- Education: Kwame Nkrumah University of Science and Technology
- Occupations: Engineer, entrepreneur
- Known for: Founder of Aquamet
- Notable work: Aquamet smart water-quality monitoring system
- Awards: Runner-up, Royal Academy of Engineering’s Africa Prize for Engineering Innovation (2025)

= Frank Owusu (innovator) =

Ghanaian engineer and innovator

Frank Owusu is a Ghanaian engineer, inventor and entrepreneur who is the founder of Aquamet, a smart water-quality monitoring system for fish farming. In 2025, he was named a runner-up in the Royal Academy of Engineering’s Africa Prize for Engineering Innovation, recognised as one of Africa's leading technology entrepreneurs.

== Career ==
Owusu developed the Aquamet system to assist smallholder fish farmers in improving production efficiency and sustainability. The technology provides real-time data on oxygen levels and temperature, for farmers to reduce losses and optimise yields. Beyond water monitoring, the Aquamet mobile platform offers digital tools for record-keeping, access to extension services, and a marketplace that connects farmers directly with buyers.

The idea for Aquamet originated during Owusu's national service at the Department of Fisheries and Watershed Management at Kwame Nkrumah University of Science and Technology (KNUST), where he observed that many farmers relied on intuition rather than data to manage ponds. His work aims to address the widespread problem of fish mortality linked to poor water quality in Ghana, where fish serves as the primary protein source for about 70% of the population.

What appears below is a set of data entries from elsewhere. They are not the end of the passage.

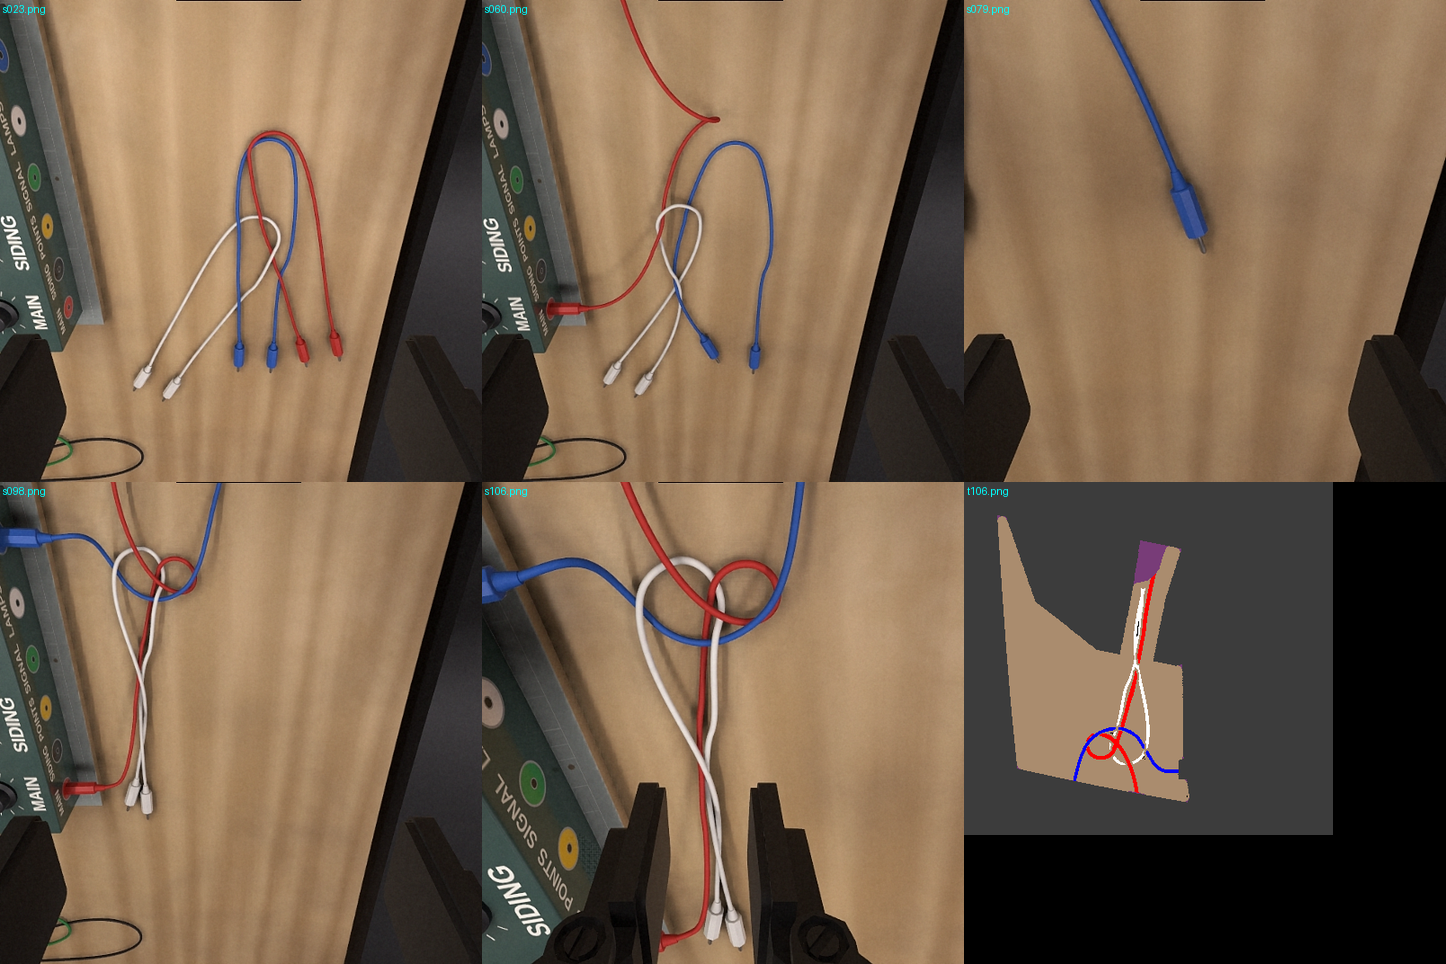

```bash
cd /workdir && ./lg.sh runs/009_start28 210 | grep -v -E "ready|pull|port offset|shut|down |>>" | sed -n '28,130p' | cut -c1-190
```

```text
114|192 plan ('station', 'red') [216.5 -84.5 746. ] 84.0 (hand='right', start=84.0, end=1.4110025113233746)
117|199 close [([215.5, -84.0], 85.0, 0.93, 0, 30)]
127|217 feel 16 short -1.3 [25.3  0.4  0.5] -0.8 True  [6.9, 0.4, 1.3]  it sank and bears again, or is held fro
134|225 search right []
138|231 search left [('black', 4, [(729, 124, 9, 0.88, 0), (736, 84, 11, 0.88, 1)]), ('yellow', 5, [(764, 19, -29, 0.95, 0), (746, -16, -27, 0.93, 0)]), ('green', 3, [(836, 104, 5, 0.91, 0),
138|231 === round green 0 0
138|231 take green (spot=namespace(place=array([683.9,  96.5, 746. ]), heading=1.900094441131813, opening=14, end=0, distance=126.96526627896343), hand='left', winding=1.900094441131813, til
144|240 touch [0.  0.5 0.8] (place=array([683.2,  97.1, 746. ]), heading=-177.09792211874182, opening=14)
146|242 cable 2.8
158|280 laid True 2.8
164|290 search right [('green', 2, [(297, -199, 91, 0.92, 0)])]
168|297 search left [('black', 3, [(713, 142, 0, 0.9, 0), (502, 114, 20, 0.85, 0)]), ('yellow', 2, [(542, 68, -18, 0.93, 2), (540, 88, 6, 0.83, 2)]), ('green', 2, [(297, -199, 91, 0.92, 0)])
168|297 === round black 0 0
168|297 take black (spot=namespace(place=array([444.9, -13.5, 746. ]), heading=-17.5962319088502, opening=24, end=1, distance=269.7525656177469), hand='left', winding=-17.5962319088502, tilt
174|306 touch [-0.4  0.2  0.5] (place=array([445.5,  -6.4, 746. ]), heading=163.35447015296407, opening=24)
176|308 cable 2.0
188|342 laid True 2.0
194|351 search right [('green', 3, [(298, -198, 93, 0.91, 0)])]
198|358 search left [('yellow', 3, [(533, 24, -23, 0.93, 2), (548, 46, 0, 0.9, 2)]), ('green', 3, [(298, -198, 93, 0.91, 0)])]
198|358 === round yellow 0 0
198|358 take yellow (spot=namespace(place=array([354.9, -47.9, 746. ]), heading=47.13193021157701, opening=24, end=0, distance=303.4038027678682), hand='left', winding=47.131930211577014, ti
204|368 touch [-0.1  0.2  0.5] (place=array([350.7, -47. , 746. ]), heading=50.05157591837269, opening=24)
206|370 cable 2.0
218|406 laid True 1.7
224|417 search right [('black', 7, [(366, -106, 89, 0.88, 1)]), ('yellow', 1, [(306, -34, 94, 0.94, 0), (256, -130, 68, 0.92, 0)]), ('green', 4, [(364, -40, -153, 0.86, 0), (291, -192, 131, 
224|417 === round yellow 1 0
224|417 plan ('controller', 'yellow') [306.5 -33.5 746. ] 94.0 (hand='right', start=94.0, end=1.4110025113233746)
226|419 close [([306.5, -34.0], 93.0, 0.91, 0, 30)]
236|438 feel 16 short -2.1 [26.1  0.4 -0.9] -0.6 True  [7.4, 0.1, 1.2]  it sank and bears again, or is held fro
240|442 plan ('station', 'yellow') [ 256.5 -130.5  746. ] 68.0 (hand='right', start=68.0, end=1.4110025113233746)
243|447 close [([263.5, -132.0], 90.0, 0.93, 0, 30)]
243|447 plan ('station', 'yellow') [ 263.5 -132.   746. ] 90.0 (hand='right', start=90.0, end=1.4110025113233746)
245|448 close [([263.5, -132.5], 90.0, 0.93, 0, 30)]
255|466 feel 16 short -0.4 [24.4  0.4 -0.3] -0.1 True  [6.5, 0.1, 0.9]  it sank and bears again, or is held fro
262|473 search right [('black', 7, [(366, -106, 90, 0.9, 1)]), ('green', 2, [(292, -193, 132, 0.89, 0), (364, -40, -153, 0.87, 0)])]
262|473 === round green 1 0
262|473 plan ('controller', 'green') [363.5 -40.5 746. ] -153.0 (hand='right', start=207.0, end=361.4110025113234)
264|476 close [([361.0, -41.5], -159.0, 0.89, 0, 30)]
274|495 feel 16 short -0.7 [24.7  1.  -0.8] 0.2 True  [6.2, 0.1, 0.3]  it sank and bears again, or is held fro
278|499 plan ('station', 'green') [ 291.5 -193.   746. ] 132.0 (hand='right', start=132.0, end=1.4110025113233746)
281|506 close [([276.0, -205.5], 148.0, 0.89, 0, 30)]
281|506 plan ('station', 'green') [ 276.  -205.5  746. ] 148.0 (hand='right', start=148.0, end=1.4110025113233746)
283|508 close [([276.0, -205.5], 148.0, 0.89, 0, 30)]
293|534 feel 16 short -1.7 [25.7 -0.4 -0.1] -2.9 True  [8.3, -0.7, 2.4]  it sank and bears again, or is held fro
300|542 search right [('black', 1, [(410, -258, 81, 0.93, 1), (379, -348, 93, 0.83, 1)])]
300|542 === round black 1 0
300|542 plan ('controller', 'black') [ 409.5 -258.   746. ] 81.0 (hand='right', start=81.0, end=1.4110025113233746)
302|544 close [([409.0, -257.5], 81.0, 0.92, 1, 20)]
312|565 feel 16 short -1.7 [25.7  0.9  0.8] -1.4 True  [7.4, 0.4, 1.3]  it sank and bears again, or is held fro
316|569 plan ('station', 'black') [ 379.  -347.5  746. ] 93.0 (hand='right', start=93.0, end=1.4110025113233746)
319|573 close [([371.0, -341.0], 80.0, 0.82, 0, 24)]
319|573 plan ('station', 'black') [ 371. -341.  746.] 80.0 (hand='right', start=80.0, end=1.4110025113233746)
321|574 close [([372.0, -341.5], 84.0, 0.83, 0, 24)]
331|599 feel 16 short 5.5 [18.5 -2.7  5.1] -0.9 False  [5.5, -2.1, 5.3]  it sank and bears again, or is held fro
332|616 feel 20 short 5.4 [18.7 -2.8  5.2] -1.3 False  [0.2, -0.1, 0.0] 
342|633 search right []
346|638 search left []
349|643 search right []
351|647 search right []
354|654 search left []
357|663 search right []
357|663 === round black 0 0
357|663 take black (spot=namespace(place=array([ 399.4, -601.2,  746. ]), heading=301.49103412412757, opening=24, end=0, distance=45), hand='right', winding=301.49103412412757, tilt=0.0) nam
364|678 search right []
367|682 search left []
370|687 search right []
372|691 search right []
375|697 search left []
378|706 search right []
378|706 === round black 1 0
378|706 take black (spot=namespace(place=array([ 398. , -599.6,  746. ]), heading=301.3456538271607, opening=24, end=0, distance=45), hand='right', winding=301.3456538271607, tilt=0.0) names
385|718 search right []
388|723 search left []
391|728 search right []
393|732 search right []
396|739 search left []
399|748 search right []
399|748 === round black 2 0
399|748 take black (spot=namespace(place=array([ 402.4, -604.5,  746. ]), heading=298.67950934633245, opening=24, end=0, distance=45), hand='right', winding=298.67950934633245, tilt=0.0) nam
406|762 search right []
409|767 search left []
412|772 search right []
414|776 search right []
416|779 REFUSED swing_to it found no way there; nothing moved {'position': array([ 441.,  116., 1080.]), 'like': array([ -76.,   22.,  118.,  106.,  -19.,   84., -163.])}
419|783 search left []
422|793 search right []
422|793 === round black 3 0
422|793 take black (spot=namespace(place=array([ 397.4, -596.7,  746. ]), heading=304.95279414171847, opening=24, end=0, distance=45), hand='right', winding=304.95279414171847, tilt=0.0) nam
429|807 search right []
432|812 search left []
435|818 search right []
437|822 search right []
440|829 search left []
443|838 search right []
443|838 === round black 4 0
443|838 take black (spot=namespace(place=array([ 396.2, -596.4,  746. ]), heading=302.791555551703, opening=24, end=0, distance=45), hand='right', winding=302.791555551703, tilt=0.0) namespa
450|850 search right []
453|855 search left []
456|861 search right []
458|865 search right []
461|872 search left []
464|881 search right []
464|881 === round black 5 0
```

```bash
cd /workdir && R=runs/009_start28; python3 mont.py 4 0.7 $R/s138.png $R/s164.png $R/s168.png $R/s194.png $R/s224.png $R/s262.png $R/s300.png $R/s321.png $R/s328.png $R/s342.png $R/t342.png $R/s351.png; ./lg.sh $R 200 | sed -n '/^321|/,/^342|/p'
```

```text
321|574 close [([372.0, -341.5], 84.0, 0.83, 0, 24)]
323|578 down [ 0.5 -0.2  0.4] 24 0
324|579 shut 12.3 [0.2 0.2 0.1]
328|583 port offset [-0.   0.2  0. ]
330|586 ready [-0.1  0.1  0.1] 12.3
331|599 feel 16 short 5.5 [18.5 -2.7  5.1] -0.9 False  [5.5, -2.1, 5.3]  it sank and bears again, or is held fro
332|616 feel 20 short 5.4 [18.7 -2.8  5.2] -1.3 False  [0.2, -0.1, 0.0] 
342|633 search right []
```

Under Owusu's leadership, Aquamet plans to expand to Nigeria and Ivory Coast within five years, with a target of reaching more than 20,000 fish farmers. The company's long-term vision is to enhance food security and promote sustainable aquaculture practices across West Africa.

== Recognition ==
In October 2025, Owusu was selected as one of three runners-up in the Africa Prize for Engineering Innovation, earning £10,000 in prize funding. His recognition highlighted the role of African innovators in developing homegrown technological solutions for agriculture and food security. The 2025 edition of the prize was held in Dakar, Senegal, marking the first time the final event took place in Francophone Africa.